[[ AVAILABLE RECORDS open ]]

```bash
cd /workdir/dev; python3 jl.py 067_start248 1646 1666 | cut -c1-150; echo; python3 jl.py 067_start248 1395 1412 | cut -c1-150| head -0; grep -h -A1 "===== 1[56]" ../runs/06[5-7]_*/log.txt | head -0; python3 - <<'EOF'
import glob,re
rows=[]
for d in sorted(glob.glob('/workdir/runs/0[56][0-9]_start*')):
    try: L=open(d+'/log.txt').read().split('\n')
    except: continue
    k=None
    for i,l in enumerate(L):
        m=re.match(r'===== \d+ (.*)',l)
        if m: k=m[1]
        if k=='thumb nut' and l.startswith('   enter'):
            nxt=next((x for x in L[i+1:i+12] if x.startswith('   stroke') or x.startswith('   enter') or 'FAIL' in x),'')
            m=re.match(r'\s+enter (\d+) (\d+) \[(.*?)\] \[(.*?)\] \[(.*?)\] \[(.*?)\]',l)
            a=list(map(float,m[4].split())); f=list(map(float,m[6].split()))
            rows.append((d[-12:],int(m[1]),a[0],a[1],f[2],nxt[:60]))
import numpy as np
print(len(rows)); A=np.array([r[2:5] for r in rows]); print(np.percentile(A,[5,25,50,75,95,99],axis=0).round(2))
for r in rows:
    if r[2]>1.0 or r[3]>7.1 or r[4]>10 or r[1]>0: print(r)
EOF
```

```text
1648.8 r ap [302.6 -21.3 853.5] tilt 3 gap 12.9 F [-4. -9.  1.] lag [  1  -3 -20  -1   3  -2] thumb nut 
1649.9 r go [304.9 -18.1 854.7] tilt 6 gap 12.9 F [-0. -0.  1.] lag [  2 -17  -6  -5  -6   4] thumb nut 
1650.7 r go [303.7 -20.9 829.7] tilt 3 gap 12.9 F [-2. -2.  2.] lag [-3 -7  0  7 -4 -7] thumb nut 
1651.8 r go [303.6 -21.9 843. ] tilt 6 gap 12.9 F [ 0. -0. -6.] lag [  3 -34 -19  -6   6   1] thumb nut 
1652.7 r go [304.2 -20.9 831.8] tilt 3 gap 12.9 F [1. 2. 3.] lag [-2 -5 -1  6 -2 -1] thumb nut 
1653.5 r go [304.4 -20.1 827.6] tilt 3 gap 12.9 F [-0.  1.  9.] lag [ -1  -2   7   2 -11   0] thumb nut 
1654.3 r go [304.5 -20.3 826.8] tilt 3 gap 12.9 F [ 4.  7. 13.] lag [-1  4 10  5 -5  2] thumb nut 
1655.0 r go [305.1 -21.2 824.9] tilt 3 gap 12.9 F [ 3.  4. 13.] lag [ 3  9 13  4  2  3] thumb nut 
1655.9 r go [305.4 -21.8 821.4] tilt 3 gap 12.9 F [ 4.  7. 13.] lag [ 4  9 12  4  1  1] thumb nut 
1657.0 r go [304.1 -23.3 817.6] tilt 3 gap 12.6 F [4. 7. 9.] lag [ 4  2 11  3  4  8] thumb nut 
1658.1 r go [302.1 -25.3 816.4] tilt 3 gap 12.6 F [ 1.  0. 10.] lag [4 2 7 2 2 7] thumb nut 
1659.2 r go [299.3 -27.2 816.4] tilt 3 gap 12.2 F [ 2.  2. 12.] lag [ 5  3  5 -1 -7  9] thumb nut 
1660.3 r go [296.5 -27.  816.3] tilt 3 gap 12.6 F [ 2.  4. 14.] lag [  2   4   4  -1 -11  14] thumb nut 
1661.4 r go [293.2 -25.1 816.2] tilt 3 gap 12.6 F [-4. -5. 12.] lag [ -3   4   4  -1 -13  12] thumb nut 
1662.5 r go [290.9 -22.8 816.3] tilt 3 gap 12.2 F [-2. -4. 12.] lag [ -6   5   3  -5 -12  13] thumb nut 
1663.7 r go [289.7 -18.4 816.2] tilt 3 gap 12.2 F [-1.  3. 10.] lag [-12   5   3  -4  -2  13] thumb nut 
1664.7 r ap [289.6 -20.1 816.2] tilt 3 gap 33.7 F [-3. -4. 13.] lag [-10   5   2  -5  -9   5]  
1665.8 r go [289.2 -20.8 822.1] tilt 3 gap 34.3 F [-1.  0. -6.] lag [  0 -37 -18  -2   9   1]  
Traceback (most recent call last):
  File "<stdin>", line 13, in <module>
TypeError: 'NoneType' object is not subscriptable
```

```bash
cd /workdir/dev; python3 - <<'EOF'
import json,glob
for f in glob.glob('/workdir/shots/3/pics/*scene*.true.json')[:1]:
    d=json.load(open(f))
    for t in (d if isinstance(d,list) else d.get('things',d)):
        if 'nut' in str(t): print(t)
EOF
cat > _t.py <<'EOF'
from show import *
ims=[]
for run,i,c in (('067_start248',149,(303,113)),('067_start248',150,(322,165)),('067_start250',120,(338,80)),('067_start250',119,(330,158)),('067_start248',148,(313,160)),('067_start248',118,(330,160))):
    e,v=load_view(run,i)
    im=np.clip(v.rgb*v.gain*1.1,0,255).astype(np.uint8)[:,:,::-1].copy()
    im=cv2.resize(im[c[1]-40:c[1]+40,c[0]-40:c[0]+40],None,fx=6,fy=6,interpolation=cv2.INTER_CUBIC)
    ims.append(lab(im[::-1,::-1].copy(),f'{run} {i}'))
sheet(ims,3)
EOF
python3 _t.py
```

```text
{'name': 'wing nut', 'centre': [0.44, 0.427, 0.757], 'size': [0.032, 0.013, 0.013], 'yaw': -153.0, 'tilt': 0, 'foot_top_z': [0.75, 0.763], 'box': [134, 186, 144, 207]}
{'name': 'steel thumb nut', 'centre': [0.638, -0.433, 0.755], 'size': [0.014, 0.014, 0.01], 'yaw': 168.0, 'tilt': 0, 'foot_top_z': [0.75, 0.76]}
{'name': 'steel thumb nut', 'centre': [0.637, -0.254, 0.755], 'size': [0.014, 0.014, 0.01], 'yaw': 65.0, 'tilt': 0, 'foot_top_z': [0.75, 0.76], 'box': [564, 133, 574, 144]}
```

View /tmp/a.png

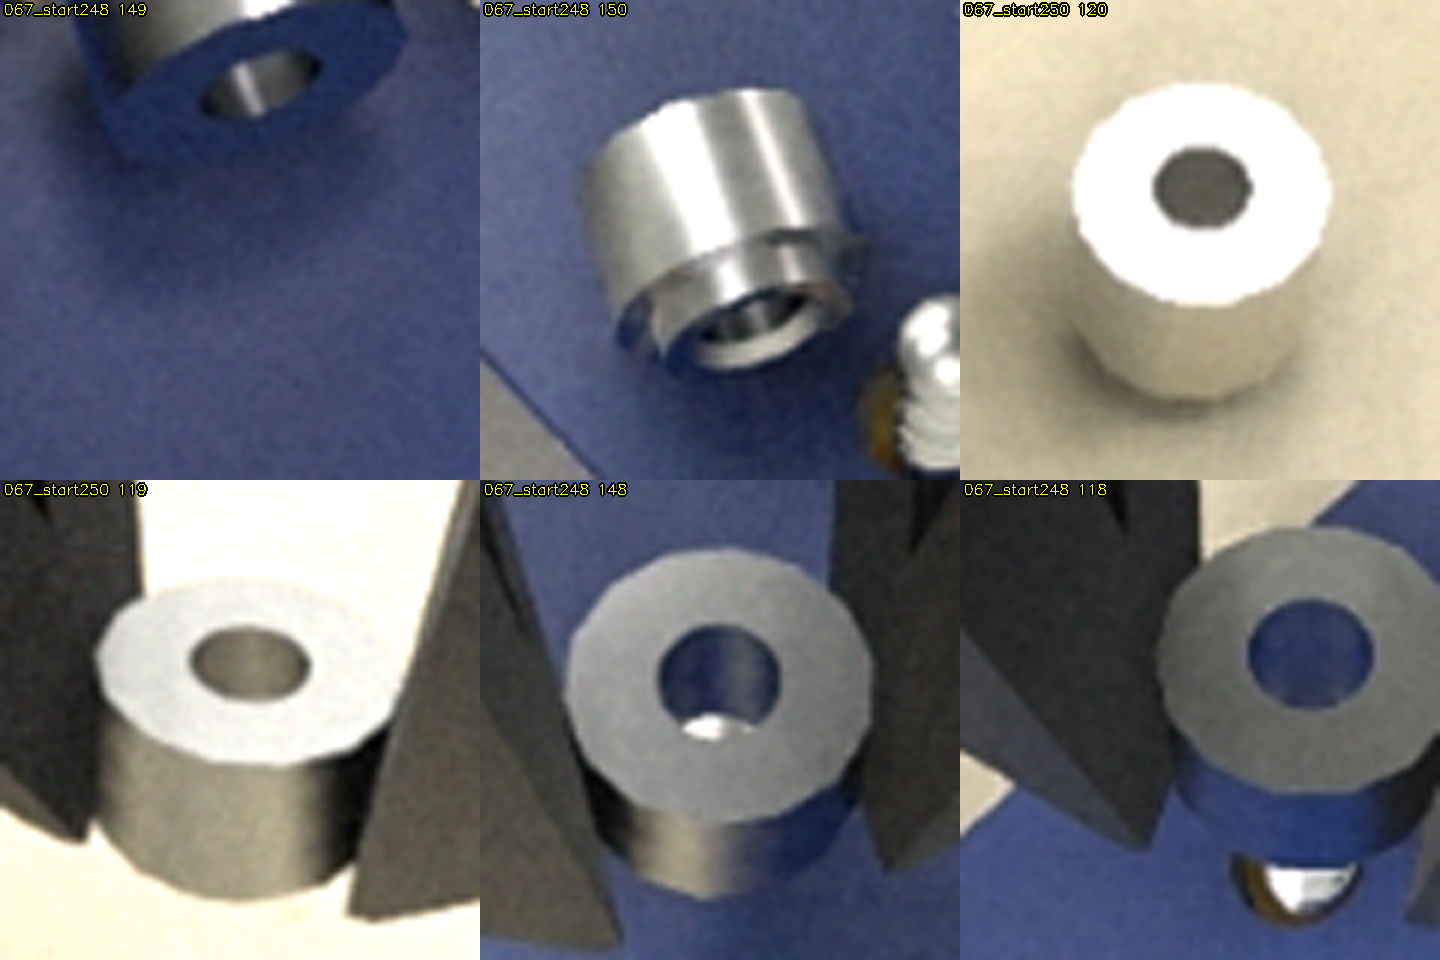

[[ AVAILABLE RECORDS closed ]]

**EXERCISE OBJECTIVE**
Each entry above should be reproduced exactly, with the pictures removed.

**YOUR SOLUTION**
```bash
cd /workdir/dev; python3 jl.py 067_start248 1646 1666 | cut -c1-150; echo; python3 jl.py 067_start248 1395 1412 | cut -c1-150| head -0; grep -h -A1 "===== 1[56]" ../runs/06[5-7]_*/log.txt | head -0; python3 - <<'EOF'
import glob,re
rows=[]
for d in sorted(glob.glob('/workdir/runs/0[56][0-9]_start*')):
    try: L=open(d+'/log.txt').read().split('\n')
    except: continue
    k=None
    for i,l in enumerate(L):
        m=re.match(r'===== \d+ (.*)',l)
        if m: k=m[1]
        if k=='thumb nut' and l.startswith('   enter'):
            nxt=next((x for x in L[i+1:i+12] if x.startswith('   stroke') or x.startswith('   enter') or 'FAIL' in x),'')
            m=re.match(r'\s+enter (\d+) (\d+) \[(.*?)\] \[(.*?)\] \[(.*?)\] \[(.*?)\]',l)
            a=list(map(float,m[4].split())); f=list(map(float,m[6].split()))
            rows.append((d[-12:],int(m[1]),a[0],a[1],f[2],nxt[:60]))
import numpy as np
print(len(rows)); A=np.array([r[2:5] for r in rows]); print(np.percentile(A,[5,25,50,75,95,99],axis=0).round(2))
for r in rows:
    if r[2]>1.0 or r[3]>7.1 or r[4]>10 or r[1]>0: print(r)
EOF
```

```text
1648.8 r ap [302.6 -21.3 853.5] tilt 3 gap 12.9 F [-4. -9.  1.] lag [  1  -3 -20  -1   3  -2] thumb nut 
1649.9 r go [304.9 -18.1 854.7] tilt 6 gap 12.9 F [-0. -0.  1.] lag [  2 -17  -6  -5  -6   4] thumb nut 
1650.7 r go [303.7 -20.9 829.7] tilt 3 gap 12.9 F [-2. -2.  2.] lag [-3 -7  0  7 -4 -7] thumb nut 
1651.8 r go [303.6 -21.9 843. ] tilt 6 gap 12.9 F [ 0. -0. -6.] lag [  3 -34 -19  -6   6   1] thumb nut 
1652.7 r go [304.2 -20.9 831.8] tilt 3 gap 12.9 F [1. 2. 3.] lag [-2 -5 -1  6 -2 -1] thumb nut 
1653.5 r go [304.4 -20.1 827.6] tilt 3 gap 12.9 F [-0.  1.  9.] lag [ -1  -2   7   2 -11   0] thumb nut 
1654.3 r go [304.5 -20.3 826.8] tilt 3 gap 12.9 F [ 4.  7. 13.] lag [-1  4 10  5 -5  2] thumb nut 
1655.0 r go [305.1 -21.2 824.9] tilt 3 gap 12.9 F [ 3.  4. 13.] lag [ 3  9 13  4  2  3] thumb nut 
1655.9 r go [305.4 -21.8 821.4] tilt 3 gap 12.9 F [ 4.  7. 13.] lag [ 4  9 12  4  1  1] thumb nut 
1657.0 r go [304.1 -23.3 817.6] tilt 3 gap 12.6 F [4. 7. 9.] lag [ 4  2 11  3  4  8] thumb nut 
1658.1 r go [302.1 -25.3 816.4] tilt 3 gap 12.6 F [ 1.  0. 10.] lag [4 2 7 2 2 7] thumb nut 
1659.2 r go [299.3 -27.2 816.4] tilt 3 gap 12.2 F [ 2.  2. 12.] lag [ 5  3  5 -1 -7  9] thumb nut 
1660.3 r go [296.5 -27.  816.3] tilt 3 gap 12.6 F [ 2.  4. 14.] lag [  2   4   4  -1 -11  14] thumb nut 
1661.4 r go [293.2 -25.1 816.2] tilt 3 gap 12.6 F [-4. -5. 12.] lag [ -3   4   4  -1 -13  12] thumb nut 
1662.5 r go [290.9 -22.8 816.3] tilt 3 gap 12.2 F [-2. -4. 12.] lag [ -6   5   3  -5 -12  13] thumb nut 
1663.7 r go [289.7 -18.4 816.2] tilt 3 gap 12.2 F [-1.  3. 10.] lag [-12   5   3  -4  -2  13] thumb nut 
1664.7 r ap [289.6 -20.1 816.2] tilt 3 gap 33.7 F [-3. -4. 13.] lag [-10   5   2  -5  -9   5]  
1665.8 r go [289.2 -20.8 822.1] tilt 3 gap 34.3 F [-1.  0. -6.] lag [  0 -37 -18  -2   9   1]  
Traceback (most recent call last):
  File "<stdin>", line 13, in <module>
TypeError: 'NoneType' object is not subscriptable
```

```bash
cd /workdir/dev; python3 - <<'EOF'
import json,glob
for f in glob.glob('/workdir/shots/3/pics/*scene*.true.json')[:1]:
    d=json.load(open(f))
    for t in (d if isinstance(d,list) else d.get('things',d)):
        if 'nut' in str(t): print(t)
EOF
cat > _t.py <<'EOF'
from show import *
ims=[]
for run,i,c in (('067_start248',149,(303,113)),('067_start248',150,(322,165)),('067_start250',120,(338,80)),('067_start250',119,(330,158)),('067_start248',148,(313,160)),('067_start248',118,(330,160))):
    e,v=load_view(run,i)
    im=np.clip(v.rgb*v.gain*1.1,0,255).astype(np.uint8)[:,:,::-1].copy()
    im=cv2.resize(im[c[1]-40:c[1]+40,c[0]-40:c[0]+40],None,fx=6,fy=6,interpolation=cv2.INTER_CUBIC)
    ims.append(lab(im[::-1,::-1].copy(),f'{run} {i}'))
sheet(ims,3)
EOF
python3 _t.py
```

```text
{'name': 'wing nut', 'centre': [0.44, 0.427, 0.757], 'size': [0.032, 0.013, 0.013], 'yaw': -153.0, 'tilt': 0, 'foot_top_z': [0.75, 0.763], 'box': [134, 186, 144, 207]}
{'name': 'steel thumb nut', 'centre': [0.638, -0.433, 0.755], 'size': [0.014, 0.014, 0.01], 'yaw': 168.0, 'tilt': 0, 'foot_top_z': [0.75, 0.76]}
{'name': 'steel thumb nut', 'centre': [0.637, -0.254, 0.755], 'size': [0.014, 0.014, 0.01], 'yaw': 65.0, 'tilt': 0, 'foot_top_z': [0.75, 0.76], 'box': [564, 133, 574, 144]}
```

View /tmp/a.png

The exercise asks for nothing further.